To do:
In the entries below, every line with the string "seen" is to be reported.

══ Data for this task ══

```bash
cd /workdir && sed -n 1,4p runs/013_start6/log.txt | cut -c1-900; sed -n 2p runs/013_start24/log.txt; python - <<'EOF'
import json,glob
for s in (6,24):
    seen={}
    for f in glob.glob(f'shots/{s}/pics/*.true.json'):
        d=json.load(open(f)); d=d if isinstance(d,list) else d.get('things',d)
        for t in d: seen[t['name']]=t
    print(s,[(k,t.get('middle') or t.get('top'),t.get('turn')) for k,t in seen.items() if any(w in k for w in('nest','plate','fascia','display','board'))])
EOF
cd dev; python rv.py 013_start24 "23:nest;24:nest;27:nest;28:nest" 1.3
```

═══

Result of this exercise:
    seen={}
        for t in d: seen[t['name']]=t
    print(s,[(k,t.get('middle') or t.get('top'),t.get('turn')) for k,t in seen.items() if any(w in k for w in('nest','plate','fascia','display','board'))])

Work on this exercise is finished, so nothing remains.